I recently did a post about the first U.S. patient to undergo deep brain stimulation via implant, with the intent of interrupting a very stubborn pattern of opioid use. I didn’t want to pass up a chance to a closer look at that first case, however.
Deep brain stimulation is being tested to treat opioid addiction
The patient was 33 years old at the time of the surgery. Relatively young, in other words. He presented with a history of having been “unable to remain sober for more than four months since the age of 15, despite trying a variety of medications and other inpatient and outpatient treatments.”
That in itself is not terribly unusual. Certainly not for opioid patients; four consecutive months clean is actually better than many I’ve encountered over the years. Opioids are stubbornly addictive, create strong physical dependence, and are characterized by persistent drug hunger that undermines attempts at long-term recovery.That’s why so many wind up choosing Opioid Maintenance Therapy (OMT) over drug-free programs. They’ve tried other paths but failed, often many times over.
And not infrequently, continue to struggle even on high maintenance doses of methadone et al.
I recall one patient who arrived in inpatient rehab following a dozen failed hospital detox admissions. He was angry with his family because in his mind, he had been making excellent progress on his own (his family strongly disagreed). “They just don’t understand,” he argued passionately. “I was clean for, like, two whole months.” That was a personal record, see?
Our surgery patient describes his first experience with opioids in the aftermath of shoulder surgery at age 15 – the result of a football injury. Looking back, he’s convinced he was hooked in a matter of days.
Now that’s a story many of us will have heard before. It’s clear from research that genetics plays a role in determining who gets addicted and how severe that addiction is. Environment also has an impact, and the relative contribution of genes and environment can vary quite a bit between individuals.
That’s true for alcoholism as well. One psychologist observed that most of the patients he treated for alcoholism were able to describe, often vividly, their initial experience with alcohol. That wasn’t true for the rest of his patients.
It’s also possible that for some, opioids just push a pleasure button in the brain that makes the experience far more memorable than for most patients. It’s not something they would know about, until it happened.
“I fell in love with the feeling that gave me within the first couple days. I instantly knew this medication was something I was going to have to have.” Nothing ambivalent about that reaction.
If problems do develop during the first couple years of substance use, as they often do, they’re intermittent, easy to explain away. It’s only as problems worsen over time that the user gradually begins to question drug use.

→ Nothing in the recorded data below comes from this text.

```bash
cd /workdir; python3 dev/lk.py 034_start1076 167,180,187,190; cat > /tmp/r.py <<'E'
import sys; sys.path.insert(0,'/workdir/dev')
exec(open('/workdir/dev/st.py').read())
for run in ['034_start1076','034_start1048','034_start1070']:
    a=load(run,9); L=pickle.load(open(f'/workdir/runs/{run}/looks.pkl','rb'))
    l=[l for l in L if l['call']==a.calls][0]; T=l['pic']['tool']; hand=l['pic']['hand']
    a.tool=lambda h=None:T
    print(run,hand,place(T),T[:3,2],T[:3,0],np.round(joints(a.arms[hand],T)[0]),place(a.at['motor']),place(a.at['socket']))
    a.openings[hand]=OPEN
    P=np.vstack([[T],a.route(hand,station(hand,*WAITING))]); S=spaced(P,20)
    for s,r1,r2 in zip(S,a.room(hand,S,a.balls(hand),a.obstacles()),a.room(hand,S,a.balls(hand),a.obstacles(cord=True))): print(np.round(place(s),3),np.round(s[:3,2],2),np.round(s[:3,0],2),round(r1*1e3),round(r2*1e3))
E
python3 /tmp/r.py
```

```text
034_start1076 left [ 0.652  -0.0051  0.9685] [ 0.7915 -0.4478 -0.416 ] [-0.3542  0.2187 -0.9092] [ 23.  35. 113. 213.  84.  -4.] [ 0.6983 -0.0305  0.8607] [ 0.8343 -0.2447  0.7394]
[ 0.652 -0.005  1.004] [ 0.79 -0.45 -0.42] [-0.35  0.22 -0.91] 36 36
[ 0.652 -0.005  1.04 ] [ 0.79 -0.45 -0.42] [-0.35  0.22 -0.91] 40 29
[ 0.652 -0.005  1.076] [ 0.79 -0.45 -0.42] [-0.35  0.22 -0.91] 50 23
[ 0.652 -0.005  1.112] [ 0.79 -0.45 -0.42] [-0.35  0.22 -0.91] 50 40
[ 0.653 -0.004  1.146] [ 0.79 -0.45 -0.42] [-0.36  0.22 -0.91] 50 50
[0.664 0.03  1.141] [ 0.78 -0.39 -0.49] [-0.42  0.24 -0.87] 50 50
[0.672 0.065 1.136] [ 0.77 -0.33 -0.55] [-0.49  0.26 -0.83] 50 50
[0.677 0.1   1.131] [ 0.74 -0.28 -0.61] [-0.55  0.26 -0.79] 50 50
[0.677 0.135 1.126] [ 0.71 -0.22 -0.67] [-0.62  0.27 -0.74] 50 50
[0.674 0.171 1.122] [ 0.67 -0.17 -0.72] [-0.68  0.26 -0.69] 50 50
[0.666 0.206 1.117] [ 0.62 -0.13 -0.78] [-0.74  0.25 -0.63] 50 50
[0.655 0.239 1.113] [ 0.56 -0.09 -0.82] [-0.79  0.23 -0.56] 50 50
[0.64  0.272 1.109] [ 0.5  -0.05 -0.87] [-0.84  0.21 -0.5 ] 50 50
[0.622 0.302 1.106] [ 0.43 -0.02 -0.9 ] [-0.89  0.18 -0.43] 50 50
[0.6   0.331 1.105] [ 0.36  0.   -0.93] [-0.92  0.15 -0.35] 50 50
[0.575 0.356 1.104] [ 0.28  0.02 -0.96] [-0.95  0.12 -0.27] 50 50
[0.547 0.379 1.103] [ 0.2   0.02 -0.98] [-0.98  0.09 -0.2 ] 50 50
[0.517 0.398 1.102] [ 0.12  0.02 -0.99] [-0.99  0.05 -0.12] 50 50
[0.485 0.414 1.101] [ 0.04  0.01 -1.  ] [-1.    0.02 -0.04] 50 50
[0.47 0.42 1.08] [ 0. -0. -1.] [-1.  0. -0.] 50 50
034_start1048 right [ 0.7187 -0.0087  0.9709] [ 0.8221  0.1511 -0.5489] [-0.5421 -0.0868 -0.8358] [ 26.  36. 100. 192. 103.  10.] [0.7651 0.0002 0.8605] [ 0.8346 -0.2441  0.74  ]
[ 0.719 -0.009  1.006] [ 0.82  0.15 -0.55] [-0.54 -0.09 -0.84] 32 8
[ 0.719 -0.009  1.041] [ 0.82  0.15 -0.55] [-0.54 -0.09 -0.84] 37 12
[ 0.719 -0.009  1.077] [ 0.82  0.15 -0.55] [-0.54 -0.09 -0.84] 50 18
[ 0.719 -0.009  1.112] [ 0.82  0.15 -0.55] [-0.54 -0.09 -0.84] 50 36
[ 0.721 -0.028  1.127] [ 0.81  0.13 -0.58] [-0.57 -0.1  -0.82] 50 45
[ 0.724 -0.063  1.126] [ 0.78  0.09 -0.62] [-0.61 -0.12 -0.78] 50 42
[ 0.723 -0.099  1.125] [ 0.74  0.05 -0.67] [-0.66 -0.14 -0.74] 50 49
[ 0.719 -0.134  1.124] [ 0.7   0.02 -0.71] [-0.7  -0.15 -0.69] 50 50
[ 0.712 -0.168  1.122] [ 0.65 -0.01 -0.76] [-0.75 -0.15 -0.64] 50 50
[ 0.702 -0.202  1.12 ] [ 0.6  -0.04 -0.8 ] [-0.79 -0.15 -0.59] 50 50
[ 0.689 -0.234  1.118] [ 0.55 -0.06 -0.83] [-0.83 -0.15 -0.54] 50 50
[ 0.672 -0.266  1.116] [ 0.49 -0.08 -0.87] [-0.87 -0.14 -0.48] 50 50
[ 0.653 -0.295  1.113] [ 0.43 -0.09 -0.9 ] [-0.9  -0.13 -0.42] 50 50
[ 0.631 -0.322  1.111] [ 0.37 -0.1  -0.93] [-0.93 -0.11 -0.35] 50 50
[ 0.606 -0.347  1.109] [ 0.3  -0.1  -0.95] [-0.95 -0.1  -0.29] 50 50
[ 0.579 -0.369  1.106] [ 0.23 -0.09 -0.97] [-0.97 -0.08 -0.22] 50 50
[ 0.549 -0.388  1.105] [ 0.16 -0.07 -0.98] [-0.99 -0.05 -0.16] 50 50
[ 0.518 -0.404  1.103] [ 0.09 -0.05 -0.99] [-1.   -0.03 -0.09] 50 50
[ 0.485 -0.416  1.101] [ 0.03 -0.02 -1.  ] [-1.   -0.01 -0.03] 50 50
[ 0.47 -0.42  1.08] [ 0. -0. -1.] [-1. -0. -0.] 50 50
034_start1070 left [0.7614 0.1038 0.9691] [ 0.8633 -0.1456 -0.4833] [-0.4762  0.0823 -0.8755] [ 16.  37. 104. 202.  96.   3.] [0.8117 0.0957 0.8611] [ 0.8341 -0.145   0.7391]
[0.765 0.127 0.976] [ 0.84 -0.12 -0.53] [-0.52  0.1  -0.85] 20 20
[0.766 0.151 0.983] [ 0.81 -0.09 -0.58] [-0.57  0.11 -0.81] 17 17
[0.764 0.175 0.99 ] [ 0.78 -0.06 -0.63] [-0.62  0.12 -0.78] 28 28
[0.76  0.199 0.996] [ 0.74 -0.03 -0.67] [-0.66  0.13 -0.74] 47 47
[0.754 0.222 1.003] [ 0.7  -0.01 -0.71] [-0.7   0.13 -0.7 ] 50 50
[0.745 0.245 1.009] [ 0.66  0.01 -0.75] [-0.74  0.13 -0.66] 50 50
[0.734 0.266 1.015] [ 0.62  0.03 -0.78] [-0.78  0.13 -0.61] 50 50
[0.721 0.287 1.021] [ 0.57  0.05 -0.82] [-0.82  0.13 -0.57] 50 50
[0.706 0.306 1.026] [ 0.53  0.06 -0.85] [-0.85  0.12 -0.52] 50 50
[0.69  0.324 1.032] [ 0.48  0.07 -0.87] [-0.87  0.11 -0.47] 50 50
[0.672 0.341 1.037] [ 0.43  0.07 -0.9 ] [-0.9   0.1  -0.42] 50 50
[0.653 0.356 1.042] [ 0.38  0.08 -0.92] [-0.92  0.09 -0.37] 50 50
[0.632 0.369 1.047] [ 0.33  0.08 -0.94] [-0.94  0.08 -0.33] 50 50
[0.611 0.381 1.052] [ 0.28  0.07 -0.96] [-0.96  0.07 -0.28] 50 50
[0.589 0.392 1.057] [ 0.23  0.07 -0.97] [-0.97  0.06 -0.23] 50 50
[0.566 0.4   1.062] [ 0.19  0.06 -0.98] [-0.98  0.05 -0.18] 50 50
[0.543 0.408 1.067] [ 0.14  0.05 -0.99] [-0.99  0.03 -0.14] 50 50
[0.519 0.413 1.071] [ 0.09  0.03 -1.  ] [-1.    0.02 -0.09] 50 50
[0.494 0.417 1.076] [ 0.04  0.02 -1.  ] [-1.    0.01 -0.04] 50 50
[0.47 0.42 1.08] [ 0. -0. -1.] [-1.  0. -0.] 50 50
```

He goes on to admit he “…soon turned to heroin, lost a football scholarship and has struggled with addiction ever since. Without drugs, he said, he is unable to feel joy or pleasure.”
That’s generally characterized as a form of anhedonia, often found among patients with depressive disorders. Over time, activities that once brought joy or pleasure no longer do so, at least to the degree they once did. That further contributes to social withdrawal and growing isolation.
As often happens, even heroin lost its allure. Without the pleasure it once provided, addiction was largely a matter of staving off the pain and discomfort of withdrawal. That required considerable quantities of drugs, and meeting the need for drugs consumed much of his time and energy. Growing anxious, he added Xanax to his daily regimen.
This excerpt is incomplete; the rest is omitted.